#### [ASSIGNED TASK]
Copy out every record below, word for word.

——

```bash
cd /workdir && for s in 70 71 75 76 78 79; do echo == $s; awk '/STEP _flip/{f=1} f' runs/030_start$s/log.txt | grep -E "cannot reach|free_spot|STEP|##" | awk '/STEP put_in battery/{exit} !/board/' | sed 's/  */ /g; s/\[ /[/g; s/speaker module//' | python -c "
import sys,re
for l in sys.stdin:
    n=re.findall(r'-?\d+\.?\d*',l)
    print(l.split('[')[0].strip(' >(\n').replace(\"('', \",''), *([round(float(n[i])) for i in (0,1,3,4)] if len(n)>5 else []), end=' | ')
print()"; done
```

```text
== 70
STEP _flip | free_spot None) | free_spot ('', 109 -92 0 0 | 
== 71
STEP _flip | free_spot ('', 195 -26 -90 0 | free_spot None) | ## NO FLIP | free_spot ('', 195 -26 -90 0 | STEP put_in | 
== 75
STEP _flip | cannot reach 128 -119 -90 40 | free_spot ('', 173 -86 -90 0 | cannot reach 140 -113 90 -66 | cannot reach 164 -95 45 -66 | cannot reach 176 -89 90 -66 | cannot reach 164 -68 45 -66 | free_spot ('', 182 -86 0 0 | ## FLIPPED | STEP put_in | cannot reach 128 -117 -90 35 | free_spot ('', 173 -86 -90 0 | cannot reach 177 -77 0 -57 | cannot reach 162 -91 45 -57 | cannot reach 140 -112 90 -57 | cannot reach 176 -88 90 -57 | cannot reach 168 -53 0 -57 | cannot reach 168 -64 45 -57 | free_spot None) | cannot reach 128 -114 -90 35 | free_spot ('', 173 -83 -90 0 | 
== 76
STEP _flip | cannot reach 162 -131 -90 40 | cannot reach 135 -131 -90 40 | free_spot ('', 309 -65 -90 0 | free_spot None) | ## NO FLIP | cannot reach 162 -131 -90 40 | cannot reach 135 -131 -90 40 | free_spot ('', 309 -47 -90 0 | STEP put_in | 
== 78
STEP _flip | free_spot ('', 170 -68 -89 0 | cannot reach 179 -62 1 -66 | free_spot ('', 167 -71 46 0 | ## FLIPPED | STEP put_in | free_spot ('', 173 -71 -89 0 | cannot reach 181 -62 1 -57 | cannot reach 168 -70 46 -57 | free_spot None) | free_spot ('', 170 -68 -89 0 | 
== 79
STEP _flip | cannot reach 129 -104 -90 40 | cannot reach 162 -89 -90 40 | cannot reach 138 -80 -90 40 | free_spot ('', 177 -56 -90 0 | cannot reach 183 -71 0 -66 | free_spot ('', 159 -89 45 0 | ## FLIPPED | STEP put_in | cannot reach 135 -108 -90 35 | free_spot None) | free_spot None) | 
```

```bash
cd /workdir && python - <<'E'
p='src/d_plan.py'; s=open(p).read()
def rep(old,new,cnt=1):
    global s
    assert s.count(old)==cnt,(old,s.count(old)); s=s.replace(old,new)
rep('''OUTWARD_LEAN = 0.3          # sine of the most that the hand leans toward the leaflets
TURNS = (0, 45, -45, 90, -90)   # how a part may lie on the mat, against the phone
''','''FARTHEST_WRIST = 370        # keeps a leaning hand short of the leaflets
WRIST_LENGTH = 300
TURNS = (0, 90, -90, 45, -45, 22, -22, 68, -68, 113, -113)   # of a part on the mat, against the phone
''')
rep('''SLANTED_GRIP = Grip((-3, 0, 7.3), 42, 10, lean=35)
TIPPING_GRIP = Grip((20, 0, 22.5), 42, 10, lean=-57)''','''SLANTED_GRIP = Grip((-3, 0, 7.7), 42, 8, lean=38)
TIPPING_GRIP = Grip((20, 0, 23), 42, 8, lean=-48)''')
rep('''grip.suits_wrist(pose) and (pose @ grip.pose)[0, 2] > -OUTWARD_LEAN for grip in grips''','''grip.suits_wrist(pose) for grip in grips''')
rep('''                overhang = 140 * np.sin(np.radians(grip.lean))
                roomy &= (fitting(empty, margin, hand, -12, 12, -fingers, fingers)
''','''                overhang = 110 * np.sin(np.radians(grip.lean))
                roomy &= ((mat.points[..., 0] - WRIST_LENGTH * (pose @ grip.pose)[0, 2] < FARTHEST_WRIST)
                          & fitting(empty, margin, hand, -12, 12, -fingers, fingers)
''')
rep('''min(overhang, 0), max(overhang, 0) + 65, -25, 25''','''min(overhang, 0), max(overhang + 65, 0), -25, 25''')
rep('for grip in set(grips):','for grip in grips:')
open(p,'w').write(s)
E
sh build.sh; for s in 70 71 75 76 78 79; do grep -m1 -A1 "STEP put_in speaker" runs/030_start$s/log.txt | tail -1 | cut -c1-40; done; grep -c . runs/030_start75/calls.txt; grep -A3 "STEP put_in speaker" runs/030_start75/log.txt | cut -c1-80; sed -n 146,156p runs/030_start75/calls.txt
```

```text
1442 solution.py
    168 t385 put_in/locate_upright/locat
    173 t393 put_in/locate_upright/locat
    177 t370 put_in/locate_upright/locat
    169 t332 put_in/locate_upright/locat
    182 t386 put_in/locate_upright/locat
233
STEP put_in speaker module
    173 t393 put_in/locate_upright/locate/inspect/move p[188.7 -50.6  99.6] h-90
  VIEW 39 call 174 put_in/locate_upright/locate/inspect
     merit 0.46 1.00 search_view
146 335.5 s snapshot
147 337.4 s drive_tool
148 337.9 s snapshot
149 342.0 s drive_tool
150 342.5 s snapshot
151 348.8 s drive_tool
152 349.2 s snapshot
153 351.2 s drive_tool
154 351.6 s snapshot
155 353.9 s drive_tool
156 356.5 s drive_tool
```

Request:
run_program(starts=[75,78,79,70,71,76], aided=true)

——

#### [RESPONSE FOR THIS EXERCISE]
```bash
cd /workdir && for s in 70 71 75 76 78 79; do echo == $s; awk '/STEP _flip/{f=1} f' runs/030_start$s/log.txt | grep -E "cannot reach|free_spot|STEP|##" | awk '/STEP put_in battery/{exit} !/board/' | sed 's/  */ /g; s/\[ /[/g; s/speaker module//' | python -c "
import sys,re
for l in sys.stdin:
    n=re.findall(r'-?\d+\.?\d*',l)
    print(l.split('[')[0].strip(' >(\n').replace(\"('', \",''), *([round(float(n[i])) for i in (0,1,3,4)] if len(n)>5 else []), end=' | ')
print()"; done
```

```text
== 70
STEP _flip | free_spot None) | free_spot ('', 109 -92 0 0 | 
== 71
STEP _flip | free_spot ('', 195 -26 -90 0 | free_spot None) | ## NO FLIP | free_spot ('', 195 -26 -90 0 | STEP put_in | 
== 75
STEP _flip | cannot reach 128 -119 -90 40 | free_spot ('', 173 -86 -90 0 | cannot reach 140 -113 90 -66 | cannot reach 164 -95 45 -66 | cannot reach 176 -89 90 -66 | cannot reach 164 -68 45 -66 | free_spot ('', 182 -86 0 0 | ## FLIPPED | STEP put_in | cannot reach 128 -117 -90 35 | free_spot ('', 173 -86 -90 0 | cannot reach 177 -77 0 -57 | cannot reach 162 -91 45 -57 | cannot reach 140 -112 90 -57 | cannot reach 176 -88 90 -57 | cannot reach 168 -53 0 -57 | cannot reach 168 -64 45 -57 | free_spot None) | cannot reach 128 -114 -90 35 | free_spot ('', 173 -83 -90 0 | 
== 76
STEP _flip | cannot reach 162 -131 -90 40 | cannot reach 135 -131 -90 40 | free_spot ('', 309 -65 -90 0 | free_spot None) | ## NO FLIP | cannot reach 162 -131 -90 40 | cannot reach 135 -131 -90 40 | free_spot ('', 309 -47 -90 0 | STEP put_in | 
== 78
STEP _flip | free_spot ('', 170 -68 -89 0 | cannot reach 179 -62 1 -66 | free_spot ('', 167 -71 46 0 | ## FLIPPED | STEP put_in | free_spot ('', 173 -71 -89 0 | cannot reach 181 -62 1 -57 | cannot reach 168 -70 46 -57 | free_spot None) | free_spot ('', 170 -68 -89 0 | 
== 79
STEP _flip | cannot reach 129 -104 -90 40 | cannot reach 162 -89 -90 40 | cannot reach 138 -80 -90 40 | free_spot ('', 177 -56 -90 0 | cannot reach 183 -71 0 -66 | free_spot ('', 159 -89 45 0 | ## FLIPPED | STEP put_in | cannot reach 135 -108 -90 35 | free_spot None) | free_spot None) | 
```

```bash
cd /workdir && python - <<'E'
p='src/d_plan.py'; s=open(p).read()
def rep(old,new,cnt=1):
    global s
    assert s.count(old)==cnt,(old,s.count(old)); s=s.replace(old,new)
rep('''OUTWARD_LEAN = 0.3          # sine of the most that the hand leans toward the leaflets
TURNS = (0, 45, -45, 90, -90)   # how a part may lie on the mat, against the phone
''','''FARTHEST_WRIST = 370        # keeps a leaning hand short of the leaflets
WRIST_LENGTH = 300
TURNS = (0, 90, -90, 45, -45, 22, -22, 68, -68, 113, -113)   # of a part on the mat, against the phone
''')
rep('''SLANTED_GRIP = Grip((-3, 0, 7.3), 42, 10, lean=35)
TIPPING_GRIP = Grip((20, 0, 22.5), 42, 10, lean=-57)''','''SLANTED_GRIP = Grip((-3, 0, 7.7), 42, 8, lean=38)
TIPPING_GRIP = Grip((20, 0, 23), 42, 8, lean=-48)''')
rep('''grip.suits_wrist(pose) and (pose @ grip.pose)[0, 2] > -OUTWARD_LEAN for grip in grips''','''grip.suits_wrist(pose) for grip in grips''')
rep('''                overhang = 140 * np.sin(np.radians(grip.lean))
                roomy &= (fitting(empty, margin, hand, -12, 12, -fingers, fingers)
''','''                overhang = 110 * np.sin(np.radians(grip.lean))
                roomy &= ((mat.points[..., 0] - WRIST_LENGTH * (pose @ grip.pose)[0, 2] < FARTHEST_WRIST)
                          & fitting(empty, margin, hand, -12, 12, -fingers, fingers)
''')
rep('''min(overhang, 0), max(overhang, 0) + 65, -25, 25''','''min(overhang, 0), max(overhang + 65, 0), -25, 25''')
rep('for grip in set(grips):','for grip in grips:')
open(p,'w').write(s)
E
sh build.sh; for s in 70 71 75 76 78 79; do grep -m1 -A1 "STEP put_in speaker" runs/030_start$s/log.txt | tail -1 | cut -c1-40; done; grep -c . runs/030_start75/calls.txt; grep -A3 "STEP put_in speaker" runs/030_start75/log.txt | cut -c1-80; sed -n 146,156p runs/030_start75/calls.txt
```

```text
1442 solution.py
    168 t385 put_in/locate_upright/locat
    173 t393 put_in/locate_upright/locat
    177 t370 put_in/locate_upright/locat
    169 t332 put_in/locate_upright/locat
    182 t386 put_in/locate_upright/locat
233
STEP put_in speaker module
    173 t393 put_in/locate_upright/locate/inspect/move p[188.7 -50.6  99.6] h-90
  VIEW 39 call 174 put_in/locate_upright/locate/inspect
     merit 0.46 1.00 search_view
146 335.5 s snapshot
147 337.4 s drive_tool
148 337.9 s snapshot
149 342.0 s drive_tool
150 342.5 s snapshot
151 348.8 s drive_tool
152 349.2 s snapshot
153 351.2 s drive_tool
154 351.6 s snapshot
155 353.9 s drive_tool
156 356.5 s drive_tool
```

Request:
run_program(starts=[75,78,79,70,71,76], aided=true)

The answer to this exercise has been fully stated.